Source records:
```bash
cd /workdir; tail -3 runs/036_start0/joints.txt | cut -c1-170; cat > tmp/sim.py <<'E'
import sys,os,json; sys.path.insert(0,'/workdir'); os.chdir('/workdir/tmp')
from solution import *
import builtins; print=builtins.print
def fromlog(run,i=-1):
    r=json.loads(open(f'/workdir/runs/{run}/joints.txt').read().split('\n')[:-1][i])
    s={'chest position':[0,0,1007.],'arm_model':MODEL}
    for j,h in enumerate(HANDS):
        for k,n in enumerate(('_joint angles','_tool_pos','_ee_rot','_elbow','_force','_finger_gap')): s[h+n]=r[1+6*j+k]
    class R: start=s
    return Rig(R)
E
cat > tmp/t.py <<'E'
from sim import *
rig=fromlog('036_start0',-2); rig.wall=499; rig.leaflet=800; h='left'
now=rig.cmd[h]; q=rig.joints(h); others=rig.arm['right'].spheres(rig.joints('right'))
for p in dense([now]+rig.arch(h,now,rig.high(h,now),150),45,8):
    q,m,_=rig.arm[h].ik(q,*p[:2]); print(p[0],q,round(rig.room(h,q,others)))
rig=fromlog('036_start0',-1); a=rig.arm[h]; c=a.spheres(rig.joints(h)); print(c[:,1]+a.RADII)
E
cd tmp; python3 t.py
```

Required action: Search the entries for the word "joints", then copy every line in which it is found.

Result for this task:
cd /workdir; tail -3 runs/036_start0/joints.txt | cut -c1-170; cat > tmp/sim.py <<'E'
    r=json.loads(open(f'/workdir/runs/{run}/joints.txt').read().split('\n')[:-1][i])
now=rig.cmd[h]; q=rig.joints(h); others=rig.arm['right'].spheres(rig.joints('right'))
rig=fromlog('036_start0',-1); a=rig.arm[h]; c=a.spheres(rig.joints(h)); print(c[:,1]+a.RADII)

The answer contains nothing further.